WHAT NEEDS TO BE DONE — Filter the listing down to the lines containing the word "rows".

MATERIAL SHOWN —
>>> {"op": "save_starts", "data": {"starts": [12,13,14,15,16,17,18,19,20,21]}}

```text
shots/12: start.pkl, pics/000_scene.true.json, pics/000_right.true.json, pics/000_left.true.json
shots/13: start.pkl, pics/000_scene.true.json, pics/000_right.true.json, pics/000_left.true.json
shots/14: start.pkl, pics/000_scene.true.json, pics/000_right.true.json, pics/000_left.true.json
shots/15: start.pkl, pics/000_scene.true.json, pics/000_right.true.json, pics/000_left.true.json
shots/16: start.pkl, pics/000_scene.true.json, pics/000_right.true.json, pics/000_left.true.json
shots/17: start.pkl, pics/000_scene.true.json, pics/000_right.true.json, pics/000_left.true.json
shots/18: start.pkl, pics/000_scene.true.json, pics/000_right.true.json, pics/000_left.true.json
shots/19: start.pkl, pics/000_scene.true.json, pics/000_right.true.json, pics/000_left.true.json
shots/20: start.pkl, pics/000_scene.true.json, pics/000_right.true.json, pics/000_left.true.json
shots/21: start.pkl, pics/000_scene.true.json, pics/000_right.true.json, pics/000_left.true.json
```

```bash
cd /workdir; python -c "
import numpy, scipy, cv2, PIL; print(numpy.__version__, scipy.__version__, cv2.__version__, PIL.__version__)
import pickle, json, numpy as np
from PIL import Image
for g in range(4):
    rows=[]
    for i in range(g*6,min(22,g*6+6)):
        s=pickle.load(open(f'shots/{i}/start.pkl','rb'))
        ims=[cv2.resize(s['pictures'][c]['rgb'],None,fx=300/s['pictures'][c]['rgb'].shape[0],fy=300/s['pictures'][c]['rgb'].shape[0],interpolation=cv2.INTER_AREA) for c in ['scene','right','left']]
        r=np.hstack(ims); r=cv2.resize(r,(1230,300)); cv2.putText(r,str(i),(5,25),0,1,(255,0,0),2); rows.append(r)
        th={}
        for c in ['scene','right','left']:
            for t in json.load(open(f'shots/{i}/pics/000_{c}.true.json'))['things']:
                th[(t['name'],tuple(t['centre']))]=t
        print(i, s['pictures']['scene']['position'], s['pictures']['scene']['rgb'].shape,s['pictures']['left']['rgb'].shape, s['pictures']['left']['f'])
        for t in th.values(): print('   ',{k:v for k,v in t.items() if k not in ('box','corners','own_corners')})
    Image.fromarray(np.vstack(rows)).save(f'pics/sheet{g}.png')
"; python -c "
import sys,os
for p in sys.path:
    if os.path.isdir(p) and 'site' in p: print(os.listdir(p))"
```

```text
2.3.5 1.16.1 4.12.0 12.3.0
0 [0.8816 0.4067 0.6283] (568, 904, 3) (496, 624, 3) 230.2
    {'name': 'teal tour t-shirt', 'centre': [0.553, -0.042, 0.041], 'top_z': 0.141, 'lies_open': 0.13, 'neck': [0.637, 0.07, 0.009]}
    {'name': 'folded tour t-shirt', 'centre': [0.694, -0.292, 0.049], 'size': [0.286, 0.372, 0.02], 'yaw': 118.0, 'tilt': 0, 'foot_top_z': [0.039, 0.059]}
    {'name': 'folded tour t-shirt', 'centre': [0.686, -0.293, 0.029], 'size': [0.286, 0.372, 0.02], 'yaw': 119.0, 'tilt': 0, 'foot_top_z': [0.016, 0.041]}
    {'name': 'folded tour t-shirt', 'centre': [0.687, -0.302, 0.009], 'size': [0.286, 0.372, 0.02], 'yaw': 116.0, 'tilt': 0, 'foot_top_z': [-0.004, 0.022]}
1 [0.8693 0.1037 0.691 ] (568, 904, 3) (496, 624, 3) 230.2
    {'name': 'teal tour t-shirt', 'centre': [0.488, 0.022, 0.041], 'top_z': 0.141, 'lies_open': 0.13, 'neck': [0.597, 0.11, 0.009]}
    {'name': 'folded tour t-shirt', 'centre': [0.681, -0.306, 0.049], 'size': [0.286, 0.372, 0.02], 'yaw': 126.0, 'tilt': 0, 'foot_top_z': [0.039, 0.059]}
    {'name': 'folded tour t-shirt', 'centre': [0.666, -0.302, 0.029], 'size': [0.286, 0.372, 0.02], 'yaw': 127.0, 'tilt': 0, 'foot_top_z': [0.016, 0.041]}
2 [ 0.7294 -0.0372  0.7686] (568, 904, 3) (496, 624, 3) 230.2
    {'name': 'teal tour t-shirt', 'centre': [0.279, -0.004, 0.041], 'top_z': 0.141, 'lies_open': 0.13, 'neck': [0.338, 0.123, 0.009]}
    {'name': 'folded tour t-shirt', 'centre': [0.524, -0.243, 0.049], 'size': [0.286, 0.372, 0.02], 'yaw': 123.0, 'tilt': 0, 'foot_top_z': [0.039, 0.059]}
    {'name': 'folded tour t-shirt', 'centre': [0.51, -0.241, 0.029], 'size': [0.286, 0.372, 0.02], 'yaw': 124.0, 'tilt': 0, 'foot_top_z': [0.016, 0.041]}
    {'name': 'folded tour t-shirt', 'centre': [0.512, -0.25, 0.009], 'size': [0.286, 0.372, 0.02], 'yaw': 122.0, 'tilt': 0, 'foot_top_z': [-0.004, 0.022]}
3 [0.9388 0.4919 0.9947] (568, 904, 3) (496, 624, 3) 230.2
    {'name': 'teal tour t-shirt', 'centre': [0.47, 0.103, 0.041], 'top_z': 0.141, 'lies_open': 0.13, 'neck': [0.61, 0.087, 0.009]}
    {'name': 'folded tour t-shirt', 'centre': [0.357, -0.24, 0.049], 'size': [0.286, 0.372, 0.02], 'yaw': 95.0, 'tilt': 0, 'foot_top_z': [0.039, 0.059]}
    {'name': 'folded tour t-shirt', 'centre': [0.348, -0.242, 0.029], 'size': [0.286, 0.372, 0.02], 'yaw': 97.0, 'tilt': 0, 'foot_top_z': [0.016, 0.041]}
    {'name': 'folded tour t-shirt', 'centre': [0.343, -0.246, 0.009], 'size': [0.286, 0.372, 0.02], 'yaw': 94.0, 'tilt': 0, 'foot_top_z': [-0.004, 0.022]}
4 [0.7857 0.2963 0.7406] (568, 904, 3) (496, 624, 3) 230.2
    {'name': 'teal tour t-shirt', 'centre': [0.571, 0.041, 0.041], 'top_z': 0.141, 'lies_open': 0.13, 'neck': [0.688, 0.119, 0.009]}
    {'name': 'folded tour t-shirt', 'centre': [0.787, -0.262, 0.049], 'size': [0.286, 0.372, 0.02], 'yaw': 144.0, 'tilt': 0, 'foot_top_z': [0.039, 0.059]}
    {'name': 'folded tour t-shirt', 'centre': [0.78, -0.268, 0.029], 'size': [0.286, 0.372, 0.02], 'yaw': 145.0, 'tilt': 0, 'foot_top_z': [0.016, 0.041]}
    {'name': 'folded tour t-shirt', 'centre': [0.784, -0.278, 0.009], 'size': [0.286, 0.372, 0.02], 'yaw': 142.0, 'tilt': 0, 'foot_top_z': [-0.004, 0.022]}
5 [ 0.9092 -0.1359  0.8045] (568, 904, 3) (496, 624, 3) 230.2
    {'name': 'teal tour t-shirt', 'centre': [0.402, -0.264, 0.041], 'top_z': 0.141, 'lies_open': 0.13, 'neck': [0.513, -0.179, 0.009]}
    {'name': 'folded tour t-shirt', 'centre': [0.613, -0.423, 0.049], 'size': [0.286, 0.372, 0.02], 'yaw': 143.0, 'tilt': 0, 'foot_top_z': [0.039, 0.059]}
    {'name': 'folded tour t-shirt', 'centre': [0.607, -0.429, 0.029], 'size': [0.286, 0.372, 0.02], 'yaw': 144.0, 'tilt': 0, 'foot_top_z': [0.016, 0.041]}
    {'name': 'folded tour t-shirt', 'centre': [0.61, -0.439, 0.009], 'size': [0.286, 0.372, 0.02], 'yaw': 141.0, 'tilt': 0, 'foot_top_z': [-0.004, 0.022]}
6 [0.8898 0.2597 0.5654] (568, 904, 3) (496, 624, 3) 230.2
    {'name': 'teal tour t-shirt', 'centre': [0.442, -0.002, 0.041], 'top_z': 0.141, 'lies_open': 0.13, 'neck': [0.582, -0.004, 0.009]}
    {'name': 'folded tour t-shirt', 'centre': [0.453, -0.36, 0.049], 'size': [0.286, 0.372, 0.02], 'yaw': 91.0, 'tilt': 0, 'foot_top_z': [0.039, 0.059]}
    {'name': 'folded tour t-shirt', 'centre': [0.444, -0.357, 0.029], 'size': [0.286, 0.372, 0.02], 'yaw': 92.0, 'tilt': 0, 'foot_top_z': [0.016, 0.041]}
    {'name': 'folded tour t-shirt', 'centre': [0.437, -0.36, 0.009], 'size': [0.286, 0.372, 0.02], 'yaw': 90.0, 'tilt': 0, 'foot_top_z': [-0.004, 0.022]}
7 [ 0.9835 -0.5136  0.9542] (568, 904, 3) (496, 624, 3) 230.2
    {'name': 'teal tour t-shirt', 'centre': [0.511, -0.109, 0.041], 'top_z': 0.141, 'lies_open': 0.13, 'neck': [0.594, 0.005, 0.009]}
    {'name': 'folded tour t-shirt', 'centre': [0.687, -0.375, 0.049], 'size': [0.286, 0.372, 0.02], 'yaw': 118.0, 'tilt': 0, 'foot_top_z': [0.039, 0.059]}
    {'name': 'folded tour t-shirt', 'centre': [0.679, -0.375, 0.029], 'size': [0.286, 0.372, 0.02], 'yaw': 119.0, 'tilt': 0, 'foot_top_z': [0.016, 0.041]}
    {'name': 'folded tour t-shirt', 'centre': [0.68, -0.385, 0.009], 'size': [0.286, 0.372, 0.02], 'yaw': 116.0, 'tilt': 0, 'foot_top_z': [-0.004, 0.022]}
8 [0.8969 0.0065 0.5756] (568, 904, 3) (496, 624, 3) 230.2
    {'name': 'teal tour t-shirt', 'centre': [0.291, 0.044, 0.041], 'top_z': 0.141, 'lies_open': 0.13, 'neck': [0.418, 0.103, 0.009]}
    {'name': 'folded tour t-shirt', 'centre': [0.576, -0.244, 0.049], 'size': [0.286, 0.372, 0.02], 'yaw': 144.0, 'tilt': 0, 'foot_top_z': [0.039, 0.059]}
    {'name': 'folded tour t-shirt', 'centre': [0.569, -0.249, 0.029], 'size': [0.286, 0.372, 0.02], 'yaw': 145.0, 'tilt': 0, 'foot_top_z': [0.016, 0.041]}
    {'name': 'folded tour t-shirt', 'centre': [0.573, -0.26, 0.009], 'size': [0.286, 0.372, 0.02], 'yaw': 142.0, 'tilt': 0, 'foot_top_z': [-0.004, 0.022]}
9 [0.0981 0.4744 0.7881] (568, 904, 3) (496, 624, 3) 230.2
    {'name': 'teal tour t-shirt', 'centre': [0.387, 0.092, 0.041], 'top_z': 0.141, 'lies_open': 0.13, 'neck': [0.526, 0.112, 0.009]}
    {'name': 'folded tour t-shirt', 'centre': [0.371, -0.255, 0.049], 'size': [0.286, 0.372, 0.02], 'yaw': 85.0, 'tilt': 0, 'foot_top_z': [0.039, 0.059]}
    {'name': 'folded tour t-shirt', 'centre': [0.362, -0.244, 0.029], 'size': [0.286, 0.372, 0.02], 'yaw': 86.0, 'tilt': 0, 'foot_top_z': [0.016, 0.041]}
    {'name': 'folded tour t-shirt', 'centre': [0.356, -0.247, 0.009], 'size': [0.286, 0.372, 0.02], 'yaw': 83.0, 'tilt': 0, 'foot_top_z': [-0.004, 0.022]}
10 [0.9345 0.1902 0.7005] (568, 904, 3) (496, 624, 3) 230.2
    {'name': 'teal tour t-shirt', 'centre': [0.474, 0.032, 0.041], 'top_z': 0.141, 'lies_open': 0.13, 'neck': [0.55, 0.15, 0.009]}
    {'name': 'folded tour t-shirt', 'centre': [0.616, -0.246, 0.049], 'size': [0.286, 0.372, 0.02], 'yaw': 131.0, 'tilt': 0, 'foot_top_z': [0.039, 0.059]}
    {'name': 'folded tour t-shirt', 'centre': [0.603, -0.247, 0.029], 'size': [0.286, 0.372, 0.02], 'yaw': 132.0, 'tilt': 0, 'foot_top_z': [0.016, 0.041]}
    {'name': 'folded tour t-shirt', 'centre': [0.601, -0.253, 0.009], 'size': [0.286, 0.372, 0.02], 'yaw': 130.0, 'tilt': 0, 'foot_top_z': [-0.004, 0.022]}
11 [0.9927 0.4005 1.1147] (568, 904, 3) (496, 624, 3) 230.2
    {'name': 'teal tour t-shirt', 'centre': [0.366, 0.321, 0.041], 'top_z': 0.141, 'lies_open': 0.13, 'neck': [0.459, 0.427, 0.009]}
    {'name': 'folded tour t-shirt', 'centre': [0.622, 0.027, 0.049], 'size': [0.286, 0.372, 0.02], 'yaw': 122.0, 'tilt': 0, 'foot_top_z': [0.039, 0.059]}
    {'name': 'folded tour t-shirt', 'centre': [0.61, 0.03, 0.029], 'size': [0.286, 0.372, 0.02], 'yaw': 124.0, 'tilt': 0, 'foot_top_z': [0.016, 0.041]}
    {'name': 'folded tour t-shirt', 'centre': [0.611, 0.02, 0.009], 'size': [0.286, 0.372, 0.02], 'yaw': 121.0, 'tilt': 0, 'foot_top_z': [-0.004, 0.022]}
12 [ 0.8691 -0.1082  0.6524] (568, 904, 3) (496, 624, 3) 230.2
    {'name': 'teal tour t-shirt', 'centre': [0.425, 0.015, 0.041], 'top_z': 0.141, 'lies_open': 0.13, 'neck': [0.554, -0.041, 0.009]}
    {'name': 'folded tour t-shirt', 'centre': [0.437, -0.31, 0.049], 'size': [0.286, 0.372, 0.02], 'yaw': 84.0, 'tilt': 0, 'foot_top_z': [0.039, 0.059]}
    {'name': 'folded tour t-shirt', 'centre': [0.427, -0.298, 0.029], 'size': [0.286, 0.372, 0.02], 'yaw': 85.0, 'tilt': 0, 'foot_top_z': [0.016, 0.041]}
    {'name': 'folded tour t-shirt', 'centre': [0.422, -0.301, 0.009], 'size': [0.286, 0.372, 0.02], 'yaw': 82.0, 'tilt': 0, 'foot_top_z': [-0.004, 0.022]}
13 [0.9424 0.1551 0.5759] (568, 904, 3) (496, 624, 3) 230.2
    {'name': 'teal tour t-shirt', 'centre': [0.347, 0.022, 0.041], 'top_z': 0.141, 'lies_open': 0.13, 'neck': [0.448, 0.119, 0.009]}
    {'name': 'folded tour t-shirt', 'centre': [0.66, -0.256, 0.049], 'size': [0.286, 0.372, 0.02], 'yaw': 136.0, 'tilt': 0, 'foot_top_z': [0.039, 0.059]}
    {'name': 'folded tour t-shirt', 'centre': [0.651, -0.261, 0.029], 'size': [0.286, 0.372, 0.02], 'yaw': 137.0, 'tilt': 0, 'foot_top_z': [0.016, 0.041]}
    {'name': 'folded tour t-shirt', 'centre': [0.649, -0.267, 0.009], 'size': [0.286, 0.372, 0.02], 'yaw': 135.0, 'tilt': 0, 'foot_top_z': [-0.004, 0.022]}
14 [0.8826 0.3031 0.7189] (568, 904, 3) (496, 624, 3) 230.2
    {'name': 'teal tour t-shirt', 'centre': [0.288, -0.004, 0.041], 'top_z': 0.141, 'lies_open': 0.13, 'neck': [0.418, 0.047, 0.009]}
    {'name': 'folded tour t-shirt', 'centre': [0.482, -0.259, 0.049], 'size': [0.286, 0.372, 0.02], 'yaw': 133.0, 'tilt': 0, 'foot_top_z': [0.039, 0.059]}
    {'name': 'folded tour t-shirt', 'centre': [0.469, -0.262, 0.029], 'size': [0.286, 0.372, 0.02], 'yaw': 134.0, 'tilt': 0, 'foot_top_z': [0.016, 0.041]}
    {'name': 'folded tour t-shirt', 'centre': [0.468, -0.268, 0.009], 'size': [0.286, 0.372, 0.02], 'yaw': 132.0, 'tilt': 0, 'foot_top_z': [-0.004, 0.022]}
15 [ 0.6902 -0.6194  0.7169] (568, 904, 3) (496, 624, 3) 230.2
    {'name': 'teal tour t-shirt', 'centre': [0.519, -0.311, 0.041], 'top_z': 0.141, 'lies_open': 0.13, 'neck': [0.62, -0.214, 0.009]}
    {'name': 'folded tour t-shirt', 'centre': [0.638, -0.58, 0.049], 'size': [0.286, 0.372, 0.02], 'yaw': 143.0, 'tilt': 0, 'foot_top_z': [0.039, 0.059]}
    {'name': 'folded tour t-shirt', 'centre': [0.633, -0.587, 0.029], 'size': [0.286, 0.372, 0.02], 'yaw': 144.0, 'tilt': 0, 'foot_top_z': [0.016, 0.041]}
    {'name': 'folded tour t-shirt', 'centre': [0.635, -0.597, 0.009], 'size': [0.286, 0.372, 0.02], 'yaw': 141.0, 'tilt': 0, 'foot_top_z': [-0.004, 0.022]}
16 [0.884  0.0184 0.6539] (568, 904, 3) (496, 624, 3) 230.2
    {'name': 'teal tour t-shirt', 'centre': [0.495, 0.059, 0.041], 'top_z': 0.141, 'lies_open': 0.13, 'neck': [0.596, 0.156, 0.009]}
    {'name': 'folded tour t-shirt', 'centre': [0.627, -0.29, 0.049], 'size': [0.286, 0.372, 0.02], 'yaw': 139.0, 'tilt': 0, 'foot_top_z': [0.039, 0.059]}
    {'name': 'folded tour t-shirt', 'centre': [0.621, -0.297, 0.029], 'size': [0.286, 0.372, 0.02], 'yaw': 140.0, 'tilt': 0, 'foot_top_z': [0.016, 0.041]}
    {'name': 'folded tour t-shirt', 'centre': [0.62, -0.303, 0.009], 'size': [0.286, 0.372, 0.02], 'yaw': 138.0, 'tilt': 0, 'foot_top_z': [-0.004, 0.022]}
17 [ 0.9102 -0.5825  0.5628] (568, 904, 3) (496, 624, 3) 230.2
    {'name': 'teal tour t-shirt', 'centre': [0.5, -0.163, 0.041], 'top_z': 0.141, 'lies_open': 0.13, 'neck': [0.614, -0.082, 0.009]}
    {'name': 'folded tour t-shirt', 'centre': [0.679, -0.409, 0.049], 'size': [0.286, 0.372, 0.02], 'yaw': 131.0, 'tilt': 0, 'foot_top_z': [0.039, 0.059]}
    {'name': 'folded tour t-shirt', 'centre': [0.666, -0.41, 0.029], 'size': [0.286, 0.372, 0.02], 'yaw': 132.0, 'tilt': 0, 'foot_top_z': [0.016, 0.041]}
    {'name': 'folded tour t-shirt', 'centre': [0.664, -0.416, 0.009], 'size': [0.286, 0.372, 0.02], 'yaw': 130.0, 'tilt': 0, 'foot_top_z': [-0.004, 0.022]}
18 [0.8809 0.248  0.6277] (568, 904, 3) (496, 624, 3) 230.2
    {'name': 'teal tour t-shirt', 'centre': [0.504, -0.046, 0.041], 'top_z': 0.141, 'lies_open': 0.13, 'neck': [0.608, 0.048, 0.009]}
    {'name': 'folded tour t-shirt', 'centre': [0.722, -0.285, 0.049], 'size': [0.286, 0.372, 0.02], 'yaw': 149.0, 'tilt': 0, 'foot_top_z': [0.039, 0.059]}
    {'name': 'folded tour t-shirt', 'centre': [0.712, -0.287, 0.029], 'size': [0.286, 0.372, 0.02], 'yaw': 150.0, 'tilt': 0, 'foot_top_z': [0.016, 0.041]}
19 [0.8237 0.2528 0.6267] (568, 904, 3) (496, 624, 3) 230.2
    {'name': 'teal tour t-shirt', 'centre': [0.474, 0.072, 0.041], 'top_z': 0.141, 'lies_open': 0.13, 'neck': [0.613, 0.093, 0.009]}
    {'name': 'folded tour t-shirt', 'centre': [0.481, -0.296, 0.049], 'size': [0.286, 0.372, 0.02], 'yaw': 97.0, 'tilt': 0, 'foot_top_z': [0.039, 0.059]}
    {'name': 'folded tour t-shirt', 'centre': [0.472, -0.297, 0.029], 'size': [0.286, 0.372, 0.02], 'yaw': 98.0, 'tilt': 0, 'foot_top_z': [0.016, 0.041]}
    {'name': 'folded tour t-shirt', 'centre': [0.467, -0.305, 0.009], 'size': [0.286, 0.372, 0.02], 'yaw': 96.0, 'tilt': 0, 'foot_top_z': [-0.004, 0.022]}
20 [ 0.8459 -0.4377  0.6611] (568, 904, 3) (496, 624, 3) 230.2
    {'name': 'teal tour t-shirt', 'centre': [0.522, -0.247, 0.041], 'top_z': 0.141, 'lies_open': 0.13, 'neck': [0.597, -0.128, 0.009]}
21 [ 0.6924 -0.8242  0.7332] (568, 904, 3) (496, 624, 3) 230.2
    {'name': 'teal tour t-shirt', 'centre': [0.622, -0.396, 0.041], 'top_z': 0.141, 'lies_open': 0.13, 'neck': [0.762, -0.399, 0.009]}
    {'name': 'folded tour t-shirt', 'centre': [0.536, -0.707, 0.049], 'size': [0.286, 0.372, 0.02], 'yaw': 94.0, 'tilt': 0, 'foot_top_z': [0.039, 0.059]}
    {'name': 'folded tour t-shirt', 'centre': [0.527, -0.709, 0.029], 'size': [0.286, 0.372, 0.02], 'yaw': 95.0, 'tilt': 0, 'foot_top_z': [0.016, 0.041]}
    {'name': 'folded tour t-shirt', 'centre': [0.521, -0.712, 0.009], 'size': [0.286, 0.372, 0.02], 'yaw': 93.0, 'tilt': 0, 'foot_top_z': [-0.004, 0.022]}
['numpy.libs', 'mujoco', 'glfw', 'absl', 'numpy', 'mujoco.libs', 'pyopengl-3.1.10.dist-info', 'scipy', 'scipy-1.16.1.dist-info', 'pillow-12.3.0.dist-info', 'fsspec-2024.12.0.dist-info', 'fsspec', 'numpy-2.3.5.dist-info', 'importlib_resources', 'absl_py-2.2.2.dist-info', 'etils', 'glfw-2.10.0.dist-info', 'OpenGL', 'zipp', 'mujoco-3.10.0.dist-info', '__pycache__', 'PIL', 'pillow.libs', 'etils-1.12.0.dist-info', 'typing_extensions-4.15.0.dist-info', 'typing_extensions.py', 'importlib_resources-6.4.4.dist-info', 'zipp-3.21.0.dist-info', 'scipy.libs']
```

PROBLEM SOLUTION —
    rows=[]
        r=np.hstack(ims); r=cv2.resize(r,(1230,300)); cv2.putText(r,str(i),(5,25),0,1,(255,0,0),2); rows.append(r)
    Image.fromarray(np.vstack(rows)).save(f'pics/sheet{g}.png')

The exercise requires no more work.